January 19, 2013 § 10 Comments
If you have been reading this blog, you’ll know I’ve got a bit of a gammy leg.
My neurologist said he didn’t know about legs so I needed to see a rheumatologist – so my GP had to set up an appointment and it took a few weeks (the wonders of the NHS). Yesterday I saw a rhuematologist at the ‘Freemans hospital’ in Newcasle upon Tyne.
In case you don’t know, my gammy leg swells up both in the front and the back of the knee and into the thigh. The back is most likely a Bakers Cyst. But the front, the doctor isn’t sure if it’s an independent problem, or connected to the cyst. The Bakers cyst isn’t that big a deal, to be honest, it’s stiff more than sore, but the front swelling, well that’s another thing altogether and affects my muscle above the knee right up the length of the thigh and that really hurts! All I’ll say is that analgesics don’t even touch it, but heat packs are great, they sooth it, thank god for heat packs.
The rheumatologist did an examination of my legs and came to the conclusion that something wasn’t right with my knee, but that she had never seen this in dermatomyositis before – she’s one of the north of England specialists in the disease, so I take her word for it. So, she offered me an MRI, or treatment and then an MRI if treatment didn’t work. I took the latter as I really wanted/hoped for relief. The ‘treatment’ involved inserting a rather large needle into my knee and injecting steroids in. It wasn’t too bad because my knee was anaesthetised (bit like getting a filing at the dentist).
I came home and within hours my knee had swollen up and the bakers cyst appeared (it sort of ‘pops’ out) and my leg was extremely painful. I had to resort to the heat packs again. I called the doctor and she said it was most likely a reaction to the steroids and it would settle down, which Im pleased to say, it has.
SO, the point of his post is really just to give you an update on the whole gammy leg episode and where I am at with it. To tell the truth, the whole thing depresses me, it stops me from building up my strength – if I do anything much, I end up with a very painful leg that I have to keep off for days. Dermatomyositis is an insidious disease that relentlessly attacks not just your muscles but your very being. I’ve not given up though, Im still fighting it and I’m determined to win. Fingers crossed this treatment works, then its onwards and upwards, no more gammy leg tales…
Oh and before I go, for your delight, here’s another ‘leg’ I found in the field next to our house (not sure who had been chomping on it):
December 31, 2012 § 8 Comments
Well it has been a bit of an odd year. A year out of perspective, one that really, I’d rather hadn’t happened. But it has and I need to get on with my life and move into the New Year and take advantage of the freshness of that change.

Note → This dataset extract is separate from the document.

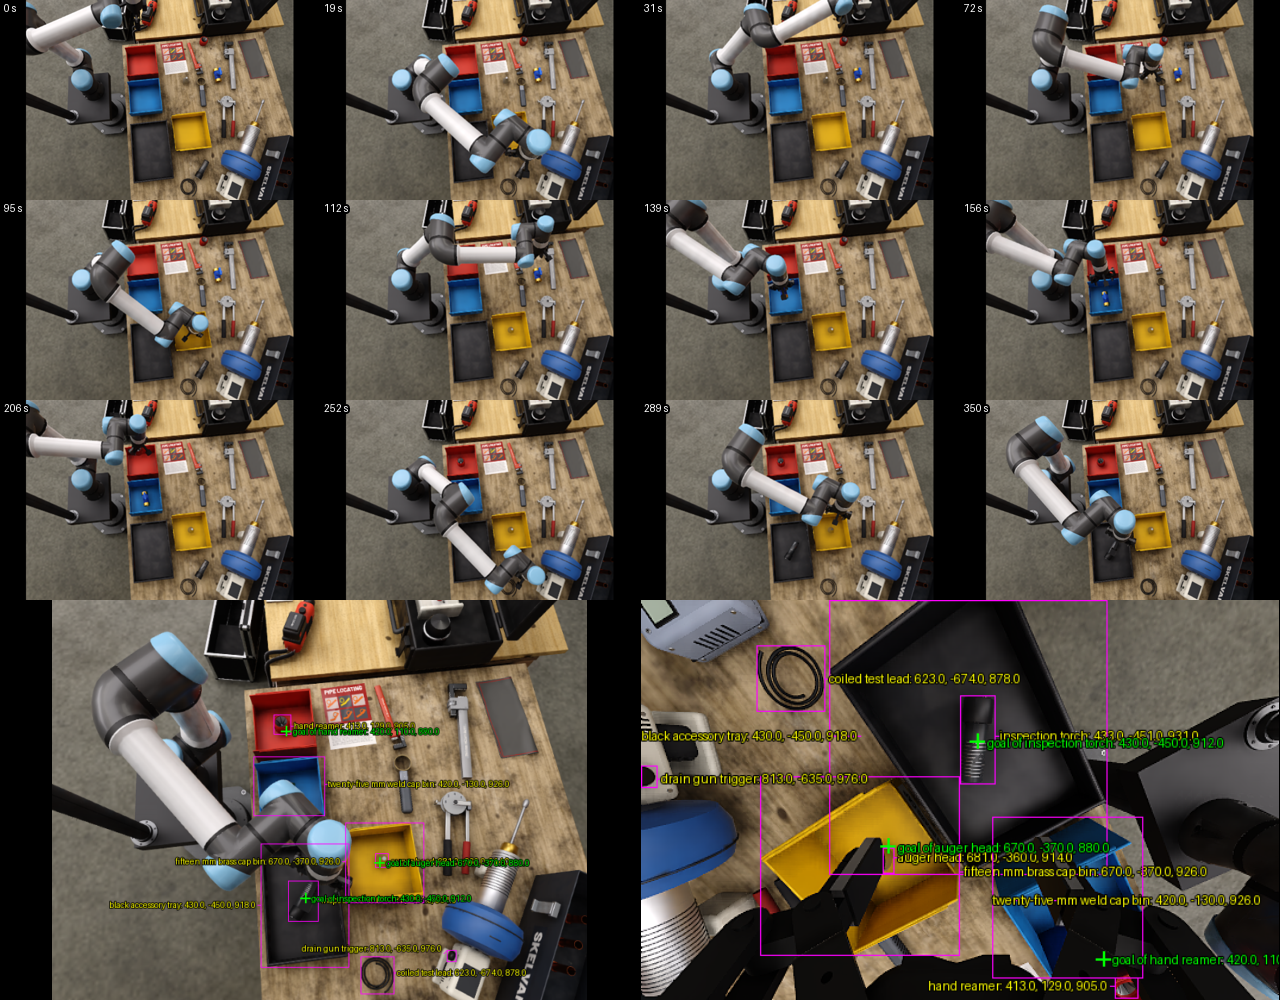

I was talking to a friend this weekend and she said to me, “but Susie, when people have life changing events happen to them, like being told they’ve got an awful illness, they change their perspective on life and start to make changes, do things they’ve always wanted to, you need to do that too”.
I just didn’t know what to say, other than, I just want normal back. Yes, I did go through a period where I had an almost religious reaction to my diagnosis and felt I should do something ‘worthwhile’, but I quickly moved into the next phases of denial and depression. Maybe that’s a failing in me, but I can’t force myself. Yes of course I’d love to travel and achieve some professional goals and loose weight and spend more time with friends and all the usual stuff you want to do in a new year. But, what I really want, is normality, to be able to go for a proper long walk without fear of hurting myself so badly, that I’ll be unable to walk for a week, to not feel dreadful all the time and tired and sore. If I can achieve this in 2013 I’d be very happy with that.
To all the blog readers, sick and well, hope your 2013 is everything you want and hope for.
December 10, 2012 § 6 Comments
I’ve been putting off going to the dentist for ages. Well, I have had a good excuse, but I really had to bite the bullet (pun intended) and just go, as I’ve had a bit of tooth ache.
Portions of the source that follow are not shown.